Honker dla cywila
Honker - polska terenówka, kojarzona dotąd z wojskowymi lub rolniczymi (jest potomkiem Tarpana z czasów Gierka) zastosowaniami, doczeka się wersji cywilnej, która powinna trafić na rynek jeszcze w tym roku. "Powinna" jeśli pomyślnie przejdzie kilkumiesięczne testy w Przemysłowym Instytucie Motoryzacji.
Jeszcze na początku roku, Zbigniew Tymiński, szef DZT Tymińscy - firmy, która 30 kwietnia 2009 przejęła linię montażową Honkera po upadłych zakładach Daewoo w Lublinie - zapowiadał, że po zakończeniu dostaw dla armii, cywilna wersja pojazdu (być może dojdzie również do produkcji drugiego modelu) może pojawić się na rynku po całkiem okazyjnej cenie.

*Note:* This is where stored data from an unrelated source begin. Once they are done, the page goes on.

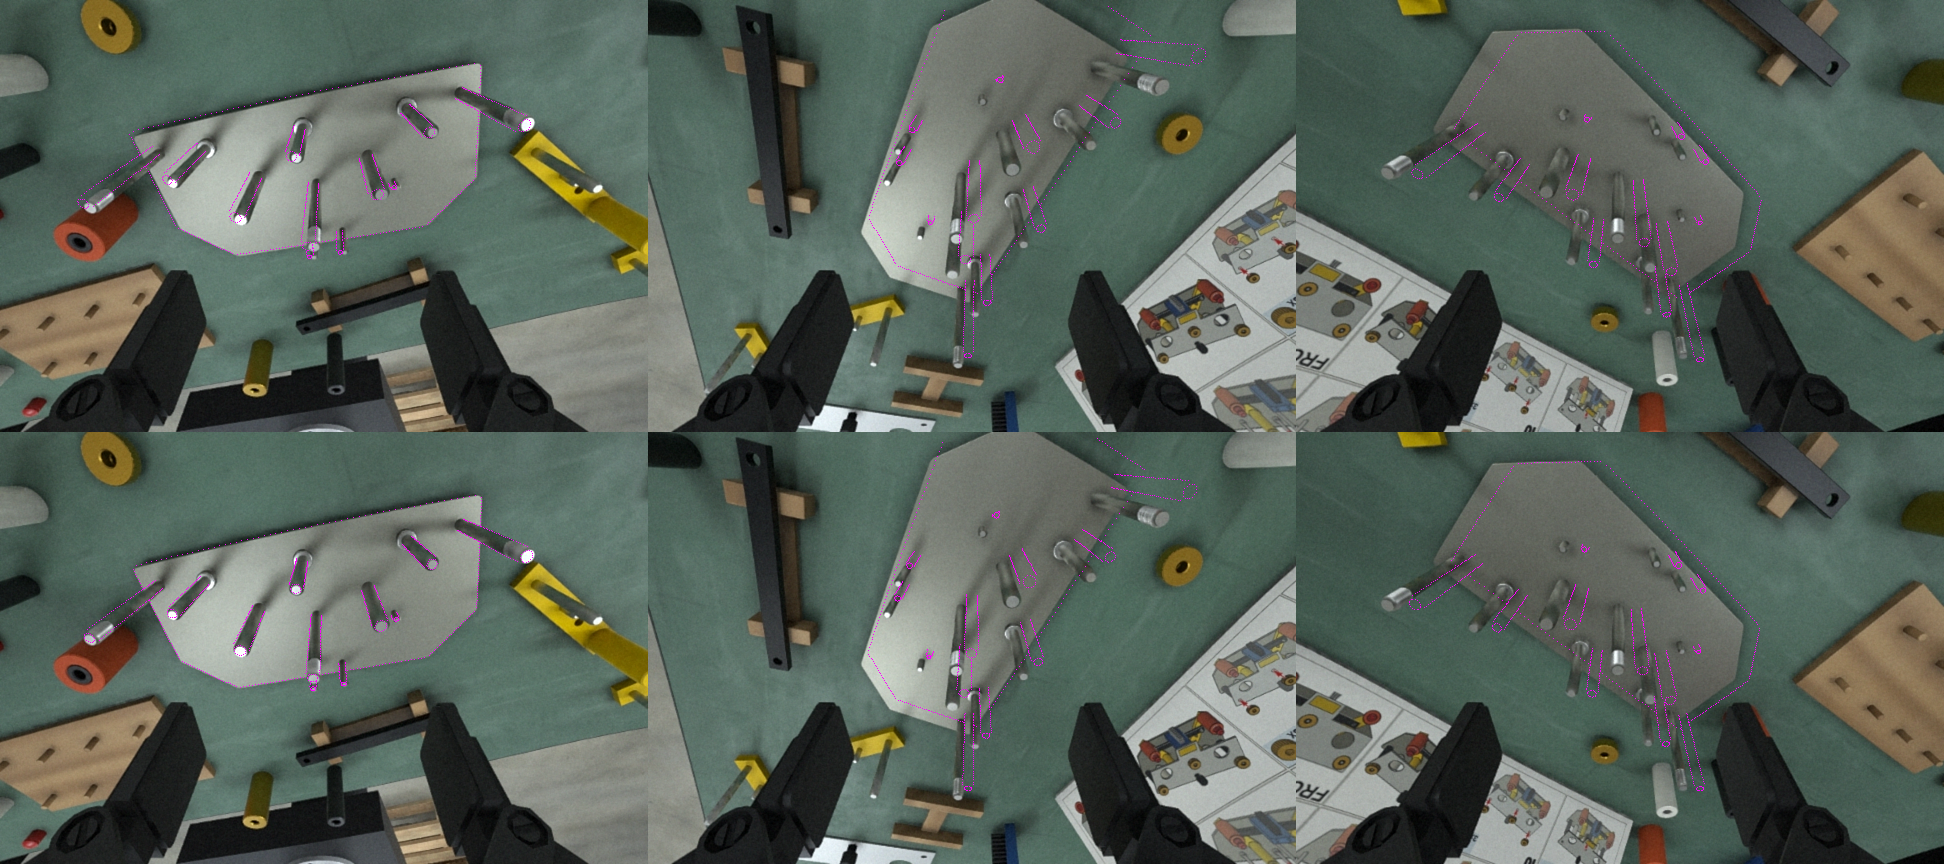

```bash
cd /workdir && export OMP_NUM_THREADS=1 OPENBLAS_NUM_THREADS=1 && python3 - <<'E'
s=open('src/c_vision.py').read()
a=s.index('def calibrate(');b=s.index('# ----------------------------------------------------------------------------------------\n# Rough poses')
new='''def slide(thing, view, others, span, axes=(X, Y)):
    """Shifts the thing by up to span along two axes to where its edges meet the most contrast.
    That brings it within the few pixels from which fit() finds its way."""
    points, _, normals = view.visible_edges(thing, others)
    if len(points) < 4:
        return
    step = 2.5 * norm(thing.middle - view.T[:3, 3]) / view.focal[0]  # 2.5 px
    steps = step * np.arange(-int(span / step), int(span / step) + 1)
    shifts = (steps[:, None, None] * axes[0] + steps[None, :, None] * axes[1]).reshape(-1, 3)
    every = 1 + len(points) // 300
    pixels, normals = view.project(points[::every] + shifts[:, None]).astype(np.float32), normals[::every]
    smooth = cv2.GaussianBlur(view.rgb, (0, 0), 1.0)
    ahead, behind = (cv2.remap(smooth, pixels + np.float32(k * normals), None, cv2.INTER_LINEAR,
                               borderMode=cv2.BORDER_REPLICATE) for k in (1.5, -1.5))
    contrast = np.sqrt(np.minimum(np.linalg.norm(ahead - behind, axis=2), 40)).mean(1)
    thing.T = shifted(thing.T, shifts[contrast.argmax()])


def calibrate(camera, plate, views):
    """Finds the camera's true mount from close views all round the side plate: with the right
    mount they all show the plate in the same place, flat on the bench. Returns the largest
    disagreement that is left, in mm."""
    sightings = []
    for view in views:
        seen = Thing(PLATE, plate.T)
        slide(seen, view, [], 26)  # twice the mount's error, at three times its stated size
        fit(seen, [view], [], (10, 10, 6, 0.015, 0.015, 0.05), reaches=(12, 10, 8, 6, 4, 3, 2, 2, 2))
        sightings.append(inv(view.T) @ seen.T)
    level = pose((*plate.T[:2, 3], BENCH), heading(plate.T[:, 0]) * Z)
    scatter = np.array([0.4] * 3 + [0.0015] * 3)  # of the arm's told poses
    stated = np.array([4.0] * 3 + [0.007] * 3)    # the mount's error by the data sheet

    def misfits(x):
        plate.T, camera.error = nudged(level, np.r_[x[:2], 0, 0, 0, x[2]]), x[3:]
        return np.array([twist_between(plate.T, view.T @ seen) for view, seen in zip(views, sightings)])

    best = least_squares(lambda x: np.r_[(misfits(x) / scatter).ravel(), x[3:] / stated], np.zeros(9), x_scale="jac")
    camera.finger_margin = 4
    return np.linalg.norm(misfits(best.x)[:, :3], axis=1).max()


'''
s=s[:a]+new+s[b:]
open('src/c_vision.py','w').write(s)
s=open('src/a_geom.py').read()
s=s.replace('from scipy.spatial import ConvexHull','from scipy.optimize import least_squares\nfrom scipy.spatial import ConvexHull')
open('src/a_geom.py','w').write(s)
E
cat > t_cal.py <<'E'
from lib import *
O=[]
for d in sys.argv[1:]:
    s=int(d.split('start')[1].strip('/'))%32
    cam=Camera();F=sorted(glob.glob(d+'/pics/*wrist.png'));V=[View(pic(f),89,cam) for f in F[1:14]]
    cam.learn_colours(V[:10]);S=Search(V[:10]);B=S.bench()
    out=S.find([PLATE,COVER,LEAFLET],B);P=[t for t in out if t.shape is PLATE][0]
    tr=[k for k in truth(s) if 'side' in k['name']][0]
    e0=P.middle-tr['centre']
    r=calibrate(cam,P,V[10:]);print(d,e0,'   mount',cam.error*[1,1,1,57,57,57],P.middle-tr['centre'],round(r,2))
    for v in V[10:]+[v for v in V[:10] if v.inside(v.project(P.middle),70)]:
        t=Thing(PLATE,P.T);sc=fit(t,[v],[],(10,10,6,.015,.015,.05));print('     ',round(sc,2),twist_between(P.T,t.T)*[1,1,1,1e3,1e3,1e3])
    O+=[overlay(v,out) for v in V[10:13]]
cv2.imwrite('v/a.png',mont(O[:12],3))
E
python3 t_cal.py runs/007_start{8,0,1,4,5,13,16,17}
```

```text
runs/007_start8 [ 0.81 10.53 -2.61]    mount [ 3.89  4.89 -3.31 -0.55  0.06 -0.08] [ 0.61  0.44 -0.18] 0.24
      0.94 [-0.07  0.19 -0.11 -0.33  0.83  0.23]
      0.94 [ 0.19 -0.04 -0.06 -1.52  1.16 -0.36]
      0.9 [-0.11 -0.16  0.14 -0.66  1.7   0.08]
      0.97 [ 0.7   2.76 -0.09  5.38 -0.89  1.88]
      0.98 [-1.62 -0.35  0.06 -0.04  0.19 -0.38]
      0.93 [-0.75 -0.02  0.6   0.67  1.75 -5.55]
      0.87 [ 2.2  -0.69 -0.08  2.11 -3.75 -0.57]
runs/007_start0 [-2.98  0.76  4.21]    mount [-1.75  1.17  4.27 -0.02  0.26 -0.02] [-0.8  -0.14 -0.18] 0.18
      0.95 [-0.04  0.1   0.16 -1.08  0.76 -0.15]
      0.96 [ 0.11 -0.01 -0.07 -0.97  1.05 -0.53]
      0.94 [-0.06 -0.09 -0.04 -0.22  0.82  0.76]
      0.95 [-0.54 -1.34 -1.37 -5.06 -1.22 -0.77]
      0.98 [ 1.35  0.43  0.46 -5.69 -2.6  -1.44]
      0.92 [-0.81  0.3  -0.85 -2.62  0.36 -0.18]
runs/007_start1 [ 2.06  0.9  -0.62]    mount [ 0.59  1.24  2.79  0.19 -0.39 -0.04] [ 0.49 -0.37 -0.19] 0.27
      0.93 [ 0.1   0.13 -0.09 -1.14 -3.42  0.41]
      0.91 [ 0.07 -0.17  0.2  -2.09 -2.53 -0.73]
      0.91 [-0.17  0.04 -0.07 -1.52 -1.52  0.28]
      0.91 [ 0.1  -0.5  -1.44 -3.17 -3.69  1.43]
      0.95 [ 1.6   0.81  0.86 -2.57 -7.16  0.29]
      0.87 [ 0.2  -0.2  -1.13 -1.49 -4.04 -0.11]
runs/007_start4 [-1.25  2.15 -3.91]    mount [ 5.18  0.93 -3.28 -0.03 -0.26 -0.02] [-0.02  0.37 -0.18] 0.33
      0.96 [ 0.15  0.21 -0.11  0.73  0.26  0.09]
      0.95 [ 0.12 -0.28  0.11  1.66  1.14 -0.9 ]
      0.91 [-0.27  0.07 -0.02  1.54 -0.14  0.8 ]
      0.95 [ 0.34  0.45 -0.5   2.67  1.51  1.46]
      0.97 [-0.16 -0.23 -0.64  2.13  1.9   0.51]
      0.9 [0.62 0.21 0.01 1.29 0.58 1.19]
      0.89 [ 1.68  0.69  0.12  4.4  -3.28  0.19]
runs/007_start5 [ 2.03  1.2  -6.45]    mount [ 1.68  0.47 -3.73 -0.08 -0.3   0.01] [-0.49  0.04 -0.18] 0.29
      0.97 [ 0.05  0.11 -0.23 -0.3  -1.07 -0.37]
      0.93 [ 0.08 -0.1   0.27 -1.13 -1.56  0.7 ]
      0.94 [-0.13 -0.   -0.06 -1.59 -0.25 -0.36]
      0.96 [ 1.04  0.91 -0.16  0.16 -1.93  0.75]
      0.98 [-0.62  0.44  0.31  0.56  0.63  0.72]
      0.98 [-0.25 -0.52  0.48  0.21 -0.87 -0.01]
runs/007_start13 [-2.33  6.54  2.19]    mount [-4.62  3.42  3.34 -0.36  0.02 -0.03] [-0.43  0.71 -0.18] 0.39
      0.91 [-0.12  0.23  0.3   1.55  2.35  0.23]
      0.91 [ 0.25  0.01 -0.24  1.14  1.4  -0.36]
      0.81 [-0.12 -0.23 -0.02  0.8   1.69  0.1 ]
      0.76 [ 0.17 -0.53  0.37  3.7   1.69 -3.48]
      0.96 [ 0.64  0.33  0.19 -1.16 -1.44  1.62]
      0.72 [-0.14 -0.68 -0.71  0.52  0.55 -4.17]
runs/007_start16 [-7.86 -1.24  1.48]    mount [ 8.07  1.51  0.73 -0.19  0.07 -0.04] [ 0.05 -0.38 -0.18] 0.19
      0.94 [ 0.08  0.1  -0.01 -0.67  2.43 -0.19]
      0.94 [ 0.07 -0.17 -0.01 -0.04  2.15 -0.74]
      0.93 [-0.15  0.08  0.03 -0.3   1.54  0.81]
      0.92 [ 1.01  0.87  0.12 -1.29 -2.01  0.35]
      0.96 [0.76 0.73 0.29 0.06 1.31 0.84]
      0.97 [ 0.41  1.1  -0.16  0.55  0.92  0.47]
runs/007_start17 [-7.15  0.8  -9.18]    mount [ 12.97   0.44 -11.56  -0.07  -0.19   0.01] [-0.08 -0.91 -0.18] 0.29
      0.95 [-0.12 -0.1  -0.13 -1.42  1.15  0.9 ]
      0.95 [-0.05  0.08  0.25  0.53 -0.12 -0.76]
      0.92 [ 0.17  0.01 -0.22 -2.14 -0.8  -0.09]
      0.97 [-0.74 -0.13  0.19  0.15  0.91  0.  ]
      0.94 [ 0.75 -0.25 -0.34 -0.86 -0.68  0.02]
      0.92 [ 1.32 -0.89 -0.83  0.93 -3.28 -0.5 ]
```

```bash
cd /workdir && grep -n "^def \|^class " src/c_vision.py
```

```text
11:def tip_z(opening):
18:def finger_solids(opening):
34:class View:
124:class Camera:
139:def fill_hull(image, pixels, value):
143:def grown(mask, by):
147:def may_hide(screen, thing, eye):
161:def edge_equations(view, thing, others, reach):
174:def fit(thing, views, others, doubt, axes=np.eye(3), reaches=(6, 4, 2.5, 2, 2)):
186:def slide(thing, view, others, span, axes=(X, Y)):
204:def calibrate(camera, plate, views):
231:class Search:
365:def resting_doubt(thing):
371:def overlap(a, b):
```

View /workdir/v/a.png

Kilka tygodni temu, w rozmowie prezesa Tymińskiego z TVN CNBC padła kwota ok. 70 tys. zł. To możliwe zważywszy, że Honker to ciągle bardzo prosty, dość spartańsko wyposażony samochód. Jego nowa wersja ma różnić się od poprzednika silnikiem, który musi spełniać normy emisji spalin Euro IV. Taką jednostkę dostarczyła już Andoria. Poza tym auto ma zmodyfikowane przednie zawieszenie - zamiast sztywnego mostu pojawił się niezależny układ wahaczowy.
Co do rynków zbytu, poza krajowym odbiorcą, którego firma już szuka m.in. wśród rolników i leśników, kierując do nich specjalny list intencyjny, producenci Honkera spoglądają w kierunku Afryki (Kongo, Nigeria, Angola). Właśnie od popytu zależy powodzenie inwestycji. Zresztą to nie koniec. Prezes Tymiński w wypowiedzi dla TVN CNBC zapowiadał ulokowanie montowni Honkera w kraju, który wykazałby poważne zainteresowanie samochodem.